24 Jul 2016

MOS dan Kesetaraan Pelajar

Apa yang terbayang di benak kalian ketika mendengar kata MOS?

MOS adalah tiga huruf hasil kependekan dari Masa Orientasi Siswa. MOS adalah tiga huruf yang selalu membayangi pikiran anak dan orang tua. MOS adalah tiga huruf yang sampai sekarang keberadaannya dianggap sebagai kegiatan menakutkan. Lantas, mengapa sampai sekarang kegiatan MOS masih diadakan oleh banyak instansi pendidikan? Mengapa tidak dihilangkan saja dan diganti dengan kegiatan yang lain?

Ini jawabannya: karena MOS sudah menjadi budaya dalam pendidikan nusantara.

Berbicara tentang MOS, saya menjadi manusia yang menolak rencana pemerintah menghapus kegiatan ini.
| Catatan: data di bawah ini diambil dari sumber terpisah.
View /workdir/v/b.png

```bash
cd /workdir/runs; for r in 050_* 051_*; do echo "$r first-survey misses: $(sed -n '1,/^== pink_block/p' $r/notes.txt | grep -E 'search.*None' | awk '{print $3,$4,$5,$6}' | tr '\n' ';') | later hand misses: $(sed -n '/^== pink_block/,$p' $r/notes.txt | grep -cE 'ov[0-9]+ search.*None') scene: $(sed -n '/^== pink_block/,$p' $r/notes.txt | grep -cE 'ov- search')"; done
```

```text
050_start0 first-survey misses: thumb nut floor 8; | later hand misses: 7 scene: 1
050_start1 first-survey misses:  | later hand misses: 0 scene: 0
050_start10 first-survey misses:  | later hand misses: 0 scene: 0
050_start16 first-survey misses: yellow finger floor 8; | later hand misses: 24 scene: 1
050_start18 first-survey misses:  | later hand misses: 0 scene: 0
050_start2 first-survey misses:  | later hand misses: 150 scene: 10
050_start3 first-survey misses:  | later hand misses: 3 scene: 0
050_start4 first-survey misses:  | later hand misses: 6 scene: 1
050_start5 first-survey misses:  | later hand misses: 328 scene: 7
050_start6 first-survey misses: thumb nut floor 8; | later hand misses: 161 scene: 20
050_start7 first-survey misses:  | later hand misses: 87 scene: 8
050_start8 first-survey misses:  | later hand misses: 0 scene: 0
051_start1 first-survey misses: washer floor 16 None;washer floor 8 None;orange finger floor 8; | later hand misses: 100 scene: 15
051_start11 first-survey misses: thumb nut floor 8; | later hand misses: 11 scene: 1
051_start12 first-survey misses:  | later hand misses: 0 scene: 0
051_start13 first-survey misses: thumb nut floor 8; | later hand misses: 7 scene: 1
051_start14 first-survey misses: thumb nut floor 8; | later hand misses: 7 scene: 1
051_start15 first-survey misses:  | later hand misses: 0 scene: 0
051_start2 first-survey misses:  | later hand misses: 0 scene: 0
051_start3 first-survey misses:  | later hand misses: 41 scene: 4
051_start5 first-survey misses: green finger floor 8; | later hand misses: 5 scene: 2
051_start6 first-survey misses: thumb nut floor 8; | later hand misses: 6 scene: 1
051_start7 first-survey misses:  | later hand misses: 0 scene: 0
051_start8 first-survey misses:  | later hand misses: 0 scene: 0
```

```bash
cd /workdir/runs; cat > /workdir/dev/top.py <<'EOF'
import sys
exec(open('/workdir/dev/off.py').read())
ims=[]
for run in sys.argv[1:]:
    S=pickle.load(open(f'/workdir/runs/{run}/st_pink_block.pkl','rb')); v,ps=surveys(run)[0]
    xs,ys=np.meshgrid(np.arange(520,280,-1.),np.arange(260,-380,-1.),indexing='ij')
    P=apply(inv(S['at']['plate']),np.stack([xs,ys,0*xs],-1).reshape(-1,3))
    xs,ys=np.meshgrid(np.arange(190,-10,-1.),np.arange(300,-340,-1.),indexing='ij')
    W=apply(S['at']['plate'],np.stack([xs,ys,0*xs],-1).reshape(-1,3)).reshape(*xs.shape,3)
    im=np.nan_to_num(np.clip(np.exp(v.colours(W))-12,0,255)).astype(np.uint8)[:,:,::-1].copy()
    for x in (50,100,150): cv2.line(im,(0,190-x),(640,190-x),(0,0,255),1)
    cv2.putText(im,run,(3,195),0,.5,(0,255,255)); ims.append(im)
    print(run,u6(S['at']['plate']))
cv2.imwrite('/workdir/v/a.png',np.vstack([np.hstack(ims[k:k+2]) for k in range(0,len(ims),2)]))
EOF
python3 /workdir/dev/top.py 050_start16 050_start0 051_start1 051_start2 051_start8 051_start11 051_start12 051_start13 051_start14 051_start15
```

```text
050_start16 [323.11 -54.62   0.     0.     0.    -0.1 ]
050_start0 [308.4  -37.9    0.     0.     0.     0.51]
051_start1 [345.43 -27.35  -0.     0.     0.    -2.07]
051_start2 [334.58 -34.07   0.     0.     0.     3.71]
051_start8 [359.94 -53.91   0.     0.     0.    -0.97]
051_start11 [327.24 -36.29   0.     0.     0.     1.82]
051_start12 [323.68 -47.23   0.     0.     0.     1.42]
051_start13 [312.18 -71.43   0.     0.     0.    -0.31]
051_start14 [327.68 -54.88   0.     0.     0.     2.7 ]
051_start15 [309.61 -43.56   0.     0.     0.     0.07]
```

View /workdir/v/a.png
Bukan karena saya ingin balas dendam karena dulu mendapat perlakuan mengerikan dari senior, tapi setelah diperhatikan lebih jeli lagi saya melihat adanya hal baik dalam kegiatan ini. Namun, tentu saja, dengan batasan-batasan wajar.



Ketika masuk SMP dulu, saya memiliki cerita menarik tentang MOS. Dan hal ini yang kemudian memberi keyakinan pada saya bahwa MOS harus tetap ada. Kalau ingin diperbaiki boleh, asal jangan sampai dihilangkan.

Waktu itu hari Senin awal bulan Juli. Seluruh calon siswa sudah berkerumun di depan pintu gerbang, menanti-nanti kapan penjaga akan membukanya.

Saya sudah menunggu di dekat pohon besar yang berada di seberang pintu gerbang. Dengan kaos kaki warna-warni, sendal beda corak, kalung yang terbuat dari bahan-bahan aneh, dan mahkota kertas, saya berdiri mematung sambil membayangkan betapa malunya saya hari itu. Karena di saat teman-teman datang ke sekolah diantar oleh orang tua, saya datang menaiki sepeda. Sehingga sepanjang perjalanan dari rumah sampai sekolah semua yang melihat saya bisa bebas menertawakan. “Mau pergi ke mana lu, tong? Sirkus?” kemudian diikuti oleh gelak tawa yang terkesan meledek. Jancuk!